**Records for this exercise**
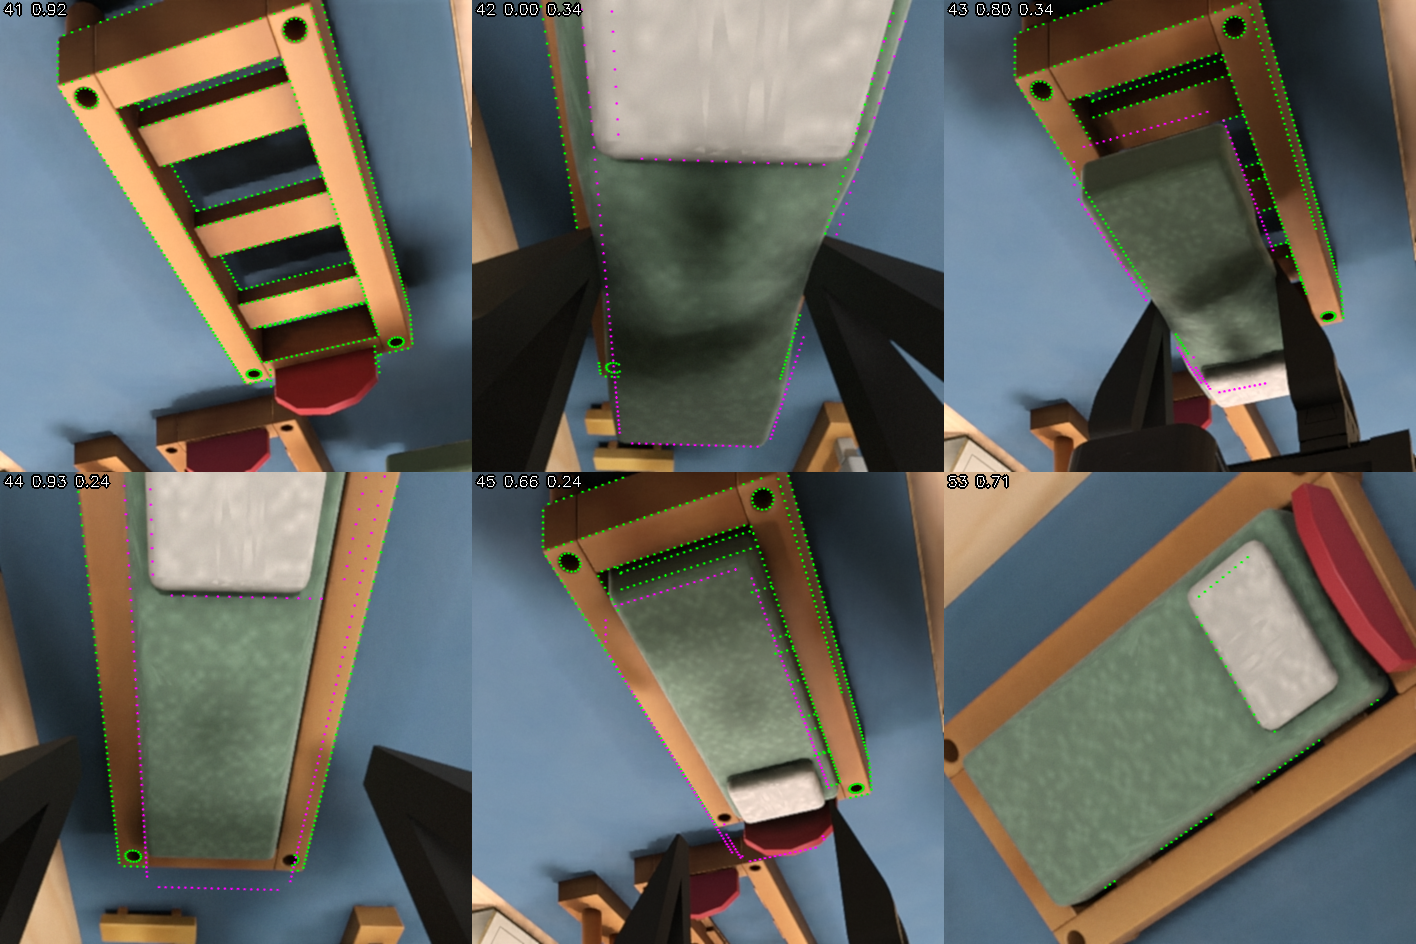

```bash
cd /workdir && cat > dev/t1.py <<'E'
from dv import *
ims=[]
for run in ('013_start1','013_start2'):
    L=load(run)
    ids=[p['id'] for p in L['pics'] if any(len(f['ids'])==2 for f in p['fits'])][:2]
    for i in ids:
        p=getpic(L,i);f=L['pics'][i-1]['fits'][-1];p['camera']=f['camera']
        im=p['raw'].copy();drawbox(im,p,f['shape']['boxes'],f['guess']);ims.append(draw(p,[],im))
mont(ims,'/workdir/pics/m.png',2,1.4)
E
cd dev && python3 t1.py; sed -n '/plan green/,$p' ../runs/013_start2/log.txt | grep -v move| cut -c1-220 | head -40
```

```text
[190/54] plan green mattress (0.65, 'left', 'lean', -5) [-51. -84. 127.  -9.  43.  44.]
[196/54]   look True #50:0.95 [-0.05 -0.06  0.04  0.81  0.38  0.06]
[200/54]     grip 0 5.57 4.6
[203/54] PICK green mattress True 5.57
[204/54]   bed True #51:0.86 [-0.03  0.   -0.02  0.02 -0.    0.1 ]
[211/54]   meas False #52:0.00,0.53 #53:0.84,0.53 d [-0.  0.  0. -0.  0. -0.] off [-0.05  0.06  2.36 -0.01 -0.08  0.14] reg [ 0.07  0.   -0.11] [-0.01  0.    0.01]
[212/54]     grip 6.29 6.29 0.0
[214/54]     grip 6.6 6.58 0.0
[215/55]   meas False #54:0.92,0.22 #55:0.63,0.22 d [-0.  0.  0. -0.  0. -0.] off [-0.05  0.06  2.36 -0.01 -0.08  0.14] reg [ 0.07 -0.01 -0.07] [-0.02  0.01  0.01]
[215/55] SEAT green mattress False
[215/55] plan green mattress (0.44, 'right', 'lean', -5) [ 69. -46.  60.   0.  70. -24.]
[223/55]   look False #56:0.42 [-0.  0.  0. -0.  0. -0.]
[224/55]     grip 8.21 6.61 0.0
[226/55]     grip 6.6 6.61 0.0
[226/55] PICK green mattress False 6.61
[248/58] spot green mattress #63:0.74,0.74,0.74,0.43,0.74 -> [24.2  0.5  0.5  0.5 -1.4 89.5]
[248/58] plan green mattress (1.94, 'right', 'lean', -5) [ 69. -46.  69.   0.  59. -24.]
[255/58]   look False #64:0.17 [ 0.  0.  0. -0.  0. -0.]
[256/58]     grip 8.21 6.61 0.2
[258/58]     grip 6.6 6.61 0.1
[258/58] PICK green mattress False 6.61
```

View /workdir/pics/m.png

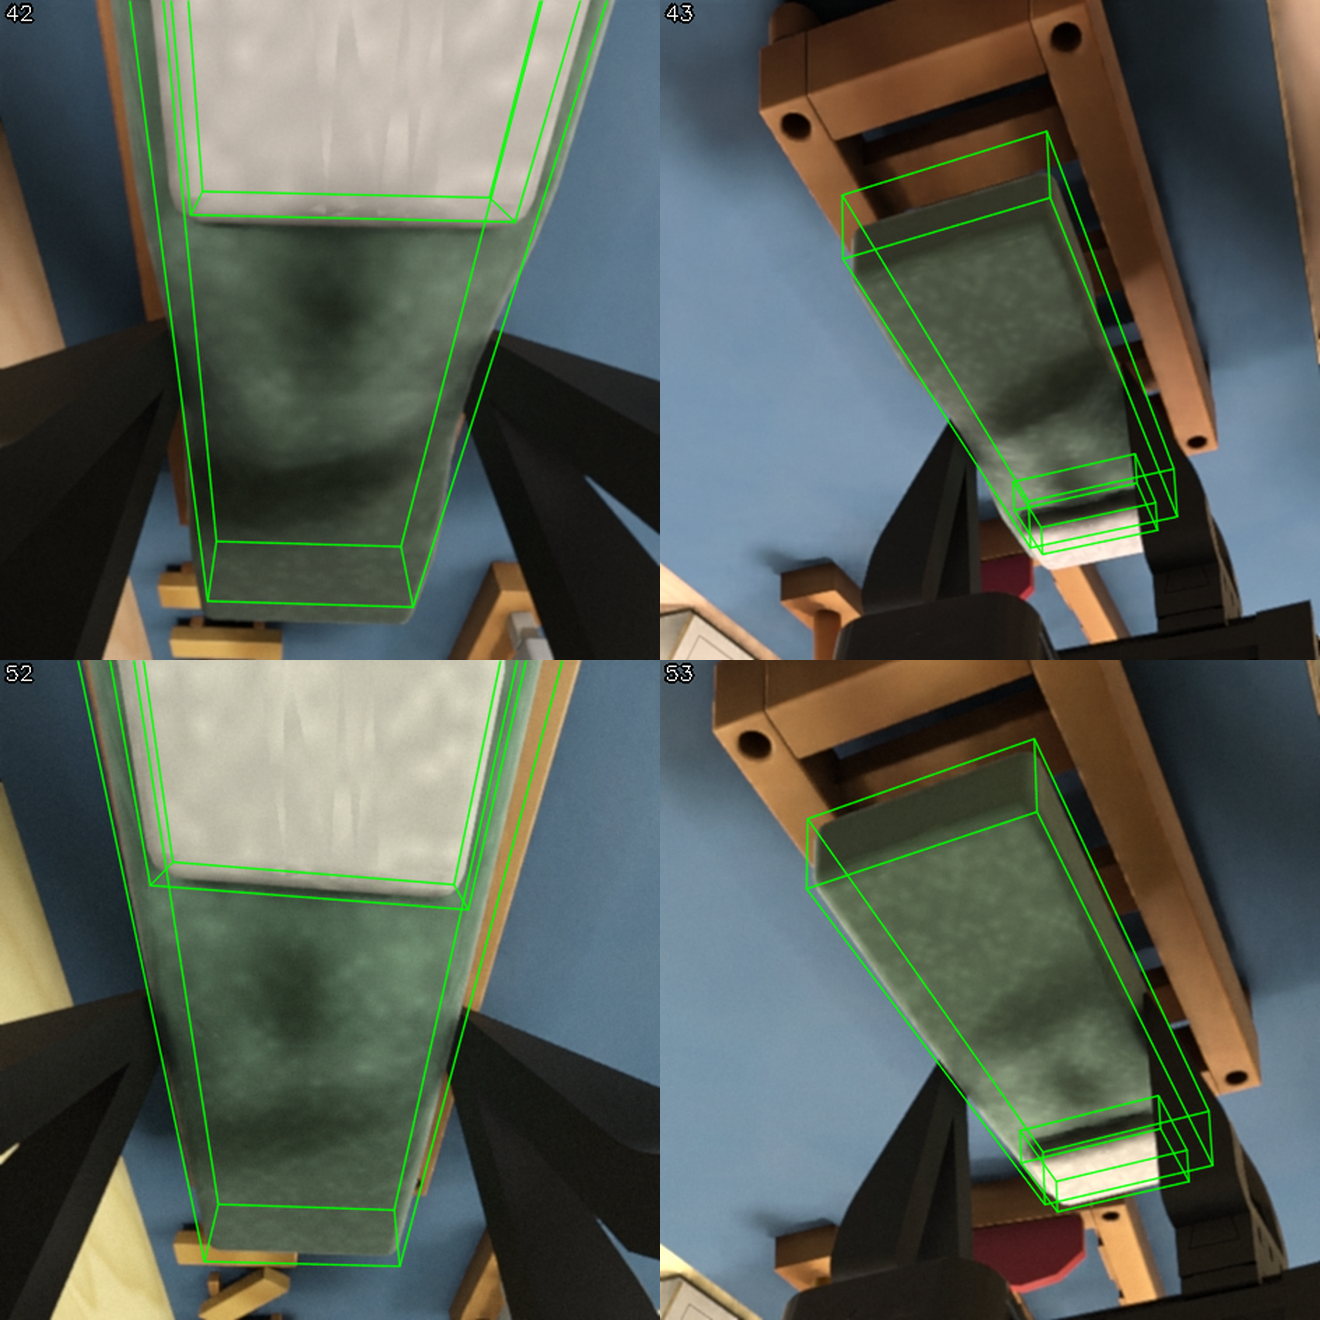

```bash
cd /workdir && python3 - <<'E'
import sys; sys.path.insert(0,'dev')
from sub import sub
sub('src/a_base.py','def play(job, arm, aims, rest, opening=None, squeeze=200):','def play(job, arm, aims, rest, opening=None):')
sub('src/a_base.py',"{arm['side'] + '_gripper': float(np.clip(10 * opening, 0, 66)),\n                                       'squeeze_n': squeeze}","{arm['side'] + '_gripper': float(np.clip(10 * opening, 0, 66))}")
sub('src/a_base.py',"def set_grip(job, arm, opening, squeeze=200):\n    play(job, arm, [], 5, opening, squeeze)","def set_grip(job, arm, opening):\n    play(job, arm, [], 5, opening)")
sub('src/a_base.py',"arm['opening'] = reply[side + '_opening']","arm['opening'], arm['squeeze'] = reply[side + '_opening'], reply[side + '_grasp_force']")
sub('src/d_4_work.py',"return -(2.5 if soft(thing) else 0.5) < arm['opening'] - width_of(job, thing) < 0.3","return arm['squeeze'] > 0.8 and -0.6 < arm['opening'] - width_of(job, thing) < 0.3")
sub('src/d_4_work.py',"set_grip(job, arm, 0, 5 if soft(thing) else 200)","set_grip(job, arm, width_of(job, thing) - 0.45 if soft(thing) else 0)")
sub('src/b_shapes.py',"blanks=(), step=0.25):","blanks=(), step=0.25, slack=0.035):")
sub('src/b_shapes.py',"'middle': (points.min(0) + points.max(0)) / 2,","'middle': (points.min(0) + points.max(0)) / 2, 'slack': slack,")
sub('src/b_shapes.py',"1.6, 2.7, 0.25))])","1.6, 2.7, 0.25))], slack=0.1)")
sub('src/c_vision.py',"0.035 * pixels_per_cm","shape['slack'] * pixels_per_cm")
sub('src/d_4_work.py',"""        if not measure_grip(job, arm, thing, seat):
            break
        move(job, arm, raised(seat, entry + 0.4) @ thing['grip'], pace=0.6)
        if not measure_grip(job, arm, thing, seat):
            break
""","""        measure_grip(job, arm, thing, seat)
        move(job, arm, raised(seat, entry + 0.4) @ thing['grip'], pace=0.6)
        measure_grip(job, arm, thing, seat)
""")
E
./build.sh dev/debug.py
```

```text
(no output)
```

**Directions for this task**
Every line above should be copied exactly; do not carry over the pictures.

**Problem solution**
```bash
cd /workdir && cat > dev/t1.py <<'E'
from dv import *
ims=[]
for run in ('013_start1','013_start2'):
    L=load(run)
    ids=[p['id'] for p in L['pics'] if any(len(f['ids'])==2 for f in p['fits'])][:2]
    for i in ids:
        p=getpic(L,i);f=L['pics'][i-1]['fits'][-1];p['camera']=f['camera']
        im=p['raw'].copy();drawbox(im,p,f['shape']['boxes'],f['guess']);ims.append(draw(p,[],im))
mont(ims,'/workdir/pics/m.png',2,1.4)
E
cd dev && python3 t1.py; sed -n '/plan green/,$p' ../runs/013_start2/log.txt | grep -v move| cut -c1-220 | head -40
```

```text
[190/54] plan green mattress (0.65, 'left', 'lean', -5) [-51. -84. 127.  -9.  43.  44.]
[196/54]   look True #50:0.95 [-0.05 -0.06  0.04  0.81  0.38  0.06]
[200/54]     grip 0 5.57 4.6
[203/54] PICK green mattress True 5.57
[204/54]   bed True #51:0.86 [-0.03  0.   -0.02  0.02 -0.    0.1 ]
[211/54]   meas False #52:0.00,0.53 #53:0.84,0.53 d [-0.  0.  0. -0.  0. -0.] off [-0.05  0.06  2.36 -0.01 -0.08  0.14] reg [ 0.07  0.   -0.11] [-0.01  0.    0.01]
[212/54]     grip 6.29 6.29 0.0
[214/54]     grip 6.6 6.58 0.0
[215/55]   meas False #54:0.92,0.22 #55:0.63,0.22 d [-0.  0.  0. -0.  0. -0.] off [-0.05  0.06  2.36 -0.01 -0.08  0.14] reg [ 0.07 -0.01 -0.07] [-0.02  0.01  0.01]
[215/55] SEAT green mattress False
[215/55] plan green mattress (0.44, 'right', 'lean', -5) [ 69. -46.  60.   0.  70. -24.]
[223/55]   look False #56:0.42 [-0.  0.  0. -0.  0. -0.]
[224/55]     grip 8.21 6.61 0.0
[226/55]     grip 6.6 6.61 0.0
[226/55] PICK green mattress False 6.61
[248/58] spot green mattress #63:0.74,0.74,0.74,0.43,0.74 -> [24.2  0.5  0.5  0.5 -1.4 89.5]
[248/58] plan green mattress (1.94, 'right', 'lean', -5) [ 69. -46.  69.   0.  59. -24.]
[255/58]   look False #64:0.17 [ 0.  0.  0. -0.  0. -0.]
[256/58]     grip 8.21 6.61 0.2
[258/58]     grip 6.6 6.61 0.1
[258/58] PICK green mattress False 6.61
```

View /workdir/pics/m.png


```bash
cd /workdir && python3 - <<'E'
import sys; sys.path.insert(0,'dev')
from sub import sub
sub('src/a_base.py','def play(job, arm, aims, rest, opening=None, squeeze=200):','def play(job, arm, aims, rest, opening=None):')
sub('src/a_base.py',"{arm['side'] + '_gripper': float(np.clip(10 * opening, 0, 66)),\n                                       'squeeze_n': squeeze}","{arm['side'] + '_gripper': float(np.clip(10 * opening, 0, 66))}")
sub('src/a_base.py',"def set_grip(job, arm, opening, squeeze=200):\n    play(job, arm, [], 5, opening, squeeze)","def set_grip(job, arm, opening):\n    play(job, arm, [], 5, opening)")
sub('src/a_base.py',"arm['opening'] = reply[side + '_opening']","arm['opening'], arm['squeeze'] = reply[side + '_opening'], reply[side + '_grasp_force']")
sub('src/d_4_work.py',"return -(2.5 if soft(thing) else 0.5) < arm['opening'] - width_of(job, thing) < 0.3","return arm['squeeze'] > 0.8 and -0.6 < arm['opening'] - width_of(job, thing) < 0.3")
sub('src/d_4_work.py',"set_grip(job, arm, 0, 5 if soft(thing) else 200)","set_grip(job, arm, width_of(job, thing) - 0.45 if soft(thing) else 0)")
sub('src/b_shapes.py',"blanks=(), step=0.25):","blanks=(), step=0.25, slack=0.035):")
sub('src/b_shapes.py',"'middle': (points.min(0) + points.max(0)) / 2,","'middle': (points.min(0) + points.max(0)) / 2, 'slack': slack,")
sub('src/b_shapes.py',"1.6, 2.7, 0.25))])","1.6, 2.7, 0.25))], slack=0.1)")
sub('src/c_vision.py',"0.035 * pixels_per_cm","shape['slack'] * pixels_per_cm")
sub('src/d_4_work.py',"""        if not measure_grip(job, arm, thing, seat):
            break
        move(job, arm, raised(seat, entry + 0.4) @ thing['grip'], pace=0.6)
        if not measure_grip(job, arm, thing, seat):
            break
""","""        measure_grip(job, arm, thing, seat)
        move(job, arm, raised(seat, entry + 0.4) @ thing['grip'], pace=0.6)
        measure_grip(job, arm, thing, seat)
""")
E
./build.sh dev/debug.py
```

```text
(no output)
```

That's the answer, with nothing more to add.